Христофор Антонович подошёл ко мне… Удивительно, но этот саксонец повёл себя так, будто бы рождён и воспитан на Руси. Эмоционально, поддаваясь порыву. Он обнял меня и троекратно поцеловал. А потом тут же предложил выпить.
— Знайте, Александр Лукич, теперь я вас начинаю считать посланником Бога, ангелом-хранителем России. Если посмотреть, сколько вы уже сделали на бранном поле, то мне стоило бы требовать, чтобы вас назначили фельдмаршалом, — признавался Миних.
Командующий говорил, а я все пытался уличить паузу и сообщить, зачем я прибыл в ставку первой русской Южной армии. Сейчас эта похвала в меньшей степени меня радовала. Не так, как могла бы, но все же благодатно стелилась на мою душу. Тревожную душу.
— Вы явно приехали не за тем, чтобы я вам признавался. И уж точно не за наградой. Даже мне, главнокомандующему всеми русскими войсками, сложно придумать, чем вас можно наградить, учитывая, что вы уже и так кавалер новых русских орденов, — сказал Миних, отстраняясь от меня.
— Дозвольте, ваше высокопревосходительство, отбыть в Петербург. Позвольте сделать это, под какое ваше поручение, или же собственноручно доставить реляции о русских победах, — сказал я.
— Что случилось? Это по вашей линии, как головы Тайной канцелярии розыскных дел? — Миних подобрался. — Знайте, что существующее положение дел с престолом меня более чем устраивает. Но если кто-то будет его менять, есть вероятность, что я вступлюсь за порядок. Даже если это будете вы.
Какой же он прямолинейный!
— Я никогда не сомневался в вашей честности, граф, возможно, имеет место и политическая интрига. Но, прежде всего, вам, как человеку, которого считаю своим наставником, доверюсь и не буду прикрываться службой. По большей части Петербург мне нужен по личным вопросам, — сказал я, извлекая из внутреннего кармана письмо, где были тяжёлые свинцовые буквы, сливающиеся в чугунные слова и выражения.
Миних бегло прочитал, что написано в письме, посмотрел на меня каким-то другим взглядом. Осуждающим, что ли…
— Я понимаю, Александр Лукич, что вы любите свою семью. Поверьте, и я семьянин, и если бы что-то случилось, не дай бог, с моими родственниками, то сильно переживал бы. Но сейчас — воюем за Россию, волей судьбы частью которой и я стал. Сейчас мне нужно, чтобы Хаджибей, так лихо и героически взятый вами, оставался русским городом. Чтобы вы расширяли активность действий отрядов кочевников, которые обязаны уничтожать любые обозы турок… — фельдмаршал покачал головой. — Вы же сами об этом знаете: для того и наскоком взяли крепость и захватили многие турецкие припасы.

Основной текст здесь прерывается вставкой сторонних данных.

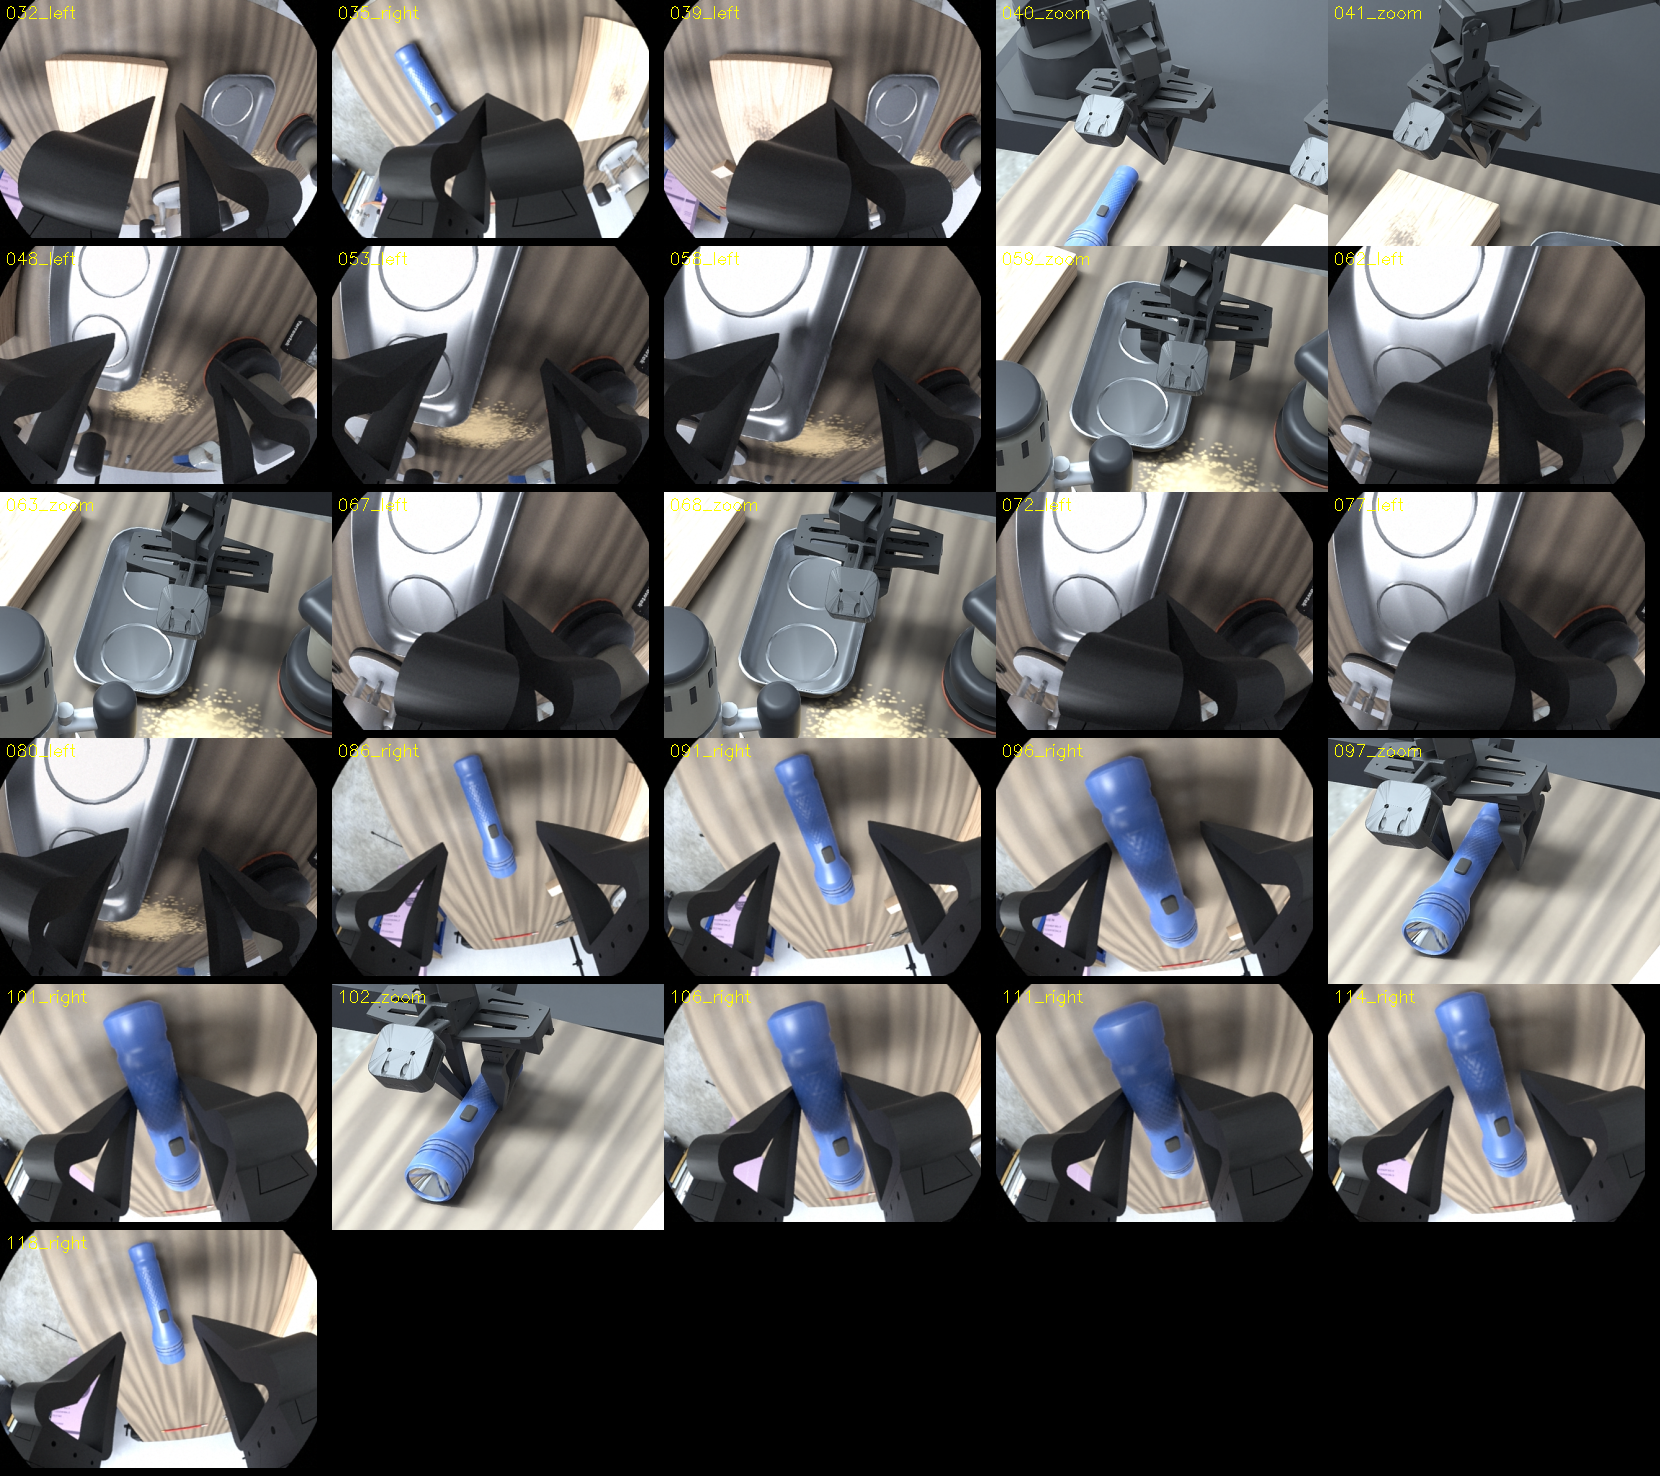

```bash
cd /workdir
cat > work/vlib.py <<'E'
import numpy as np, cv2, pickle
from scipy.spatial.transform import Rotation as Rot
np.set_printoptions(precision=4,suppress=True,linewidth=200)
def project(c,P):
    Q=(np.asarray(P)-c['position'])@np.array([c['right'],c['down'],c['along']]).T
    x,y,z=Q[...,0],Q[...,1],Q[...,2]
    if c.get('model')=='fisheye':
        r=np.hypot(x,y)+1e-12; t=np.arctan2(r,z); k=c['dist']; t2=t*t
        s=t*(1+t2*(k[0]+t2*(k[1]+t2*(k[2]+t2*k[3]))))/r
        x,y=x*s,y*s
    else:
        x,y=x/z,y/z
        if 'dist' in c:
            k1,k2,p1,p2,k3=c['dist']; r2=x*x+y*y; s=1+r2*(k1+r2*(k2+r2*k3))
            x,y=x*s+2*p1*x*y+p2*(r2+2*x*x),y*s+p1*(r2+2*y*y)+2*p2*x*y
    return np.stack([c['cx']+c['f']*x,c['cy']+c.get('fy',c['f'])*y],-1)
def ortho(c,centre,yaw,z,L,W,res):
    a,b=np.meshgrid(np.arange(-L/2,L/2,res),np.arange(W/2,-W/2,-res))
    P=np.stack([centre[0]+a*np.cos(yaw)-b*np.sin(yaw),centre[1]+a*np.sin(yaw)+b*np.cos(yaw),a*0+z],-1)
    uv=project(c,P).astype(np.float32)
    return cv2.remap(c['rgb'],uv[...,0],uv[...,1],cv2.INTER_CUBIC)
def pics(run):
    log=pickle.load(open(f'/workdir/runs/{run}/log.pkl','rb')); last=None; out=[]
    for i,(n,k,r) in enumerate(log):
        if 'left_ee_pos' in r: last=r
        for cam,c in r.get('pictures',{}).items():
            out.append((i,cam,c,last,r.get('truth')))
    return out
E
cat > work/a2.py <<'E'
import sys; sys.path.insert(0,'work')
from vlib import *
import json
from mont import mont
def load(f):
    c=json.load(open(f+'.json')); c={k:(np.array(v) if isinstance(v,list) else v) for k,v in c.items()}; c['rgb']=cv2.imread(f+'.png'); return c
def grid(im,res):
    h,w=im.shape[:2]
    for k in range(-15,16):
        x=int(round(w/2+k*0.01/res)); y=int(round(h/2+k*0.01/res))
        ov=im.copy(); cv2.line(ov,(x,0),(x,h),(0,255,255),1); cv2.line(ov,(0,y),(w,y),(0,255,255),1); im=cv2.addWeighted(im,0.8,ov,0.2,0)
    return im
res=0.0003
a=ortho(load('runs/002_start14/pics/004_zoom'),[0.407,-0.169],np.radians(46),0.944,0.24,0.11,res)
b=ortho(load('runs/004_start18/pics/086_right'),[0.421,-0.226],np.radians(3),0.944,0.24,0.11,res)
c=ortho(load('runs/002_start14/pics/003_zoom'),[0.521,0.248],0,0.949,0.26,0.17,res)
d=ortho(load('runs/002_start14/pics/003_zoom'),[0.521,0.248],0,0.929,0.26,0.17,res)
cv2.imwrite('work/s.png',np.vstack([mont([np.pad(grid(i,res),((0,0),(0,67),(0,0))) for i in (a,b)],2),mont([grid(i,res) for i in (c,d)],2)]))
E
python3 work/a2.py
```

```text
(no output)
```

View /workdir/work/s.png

Я стоял по струнке, будучи готовым к тому, что начну возражать Христофору Антоновичу. Как бы ни хотелось с ним иметь дружеские отношения, но если я решил ехать в Петербург, и если сейчас меня нисколько не коробит чувство долга, напротив, оно словно бы переместилось из Новороссии в Петербург, то я должен ехать.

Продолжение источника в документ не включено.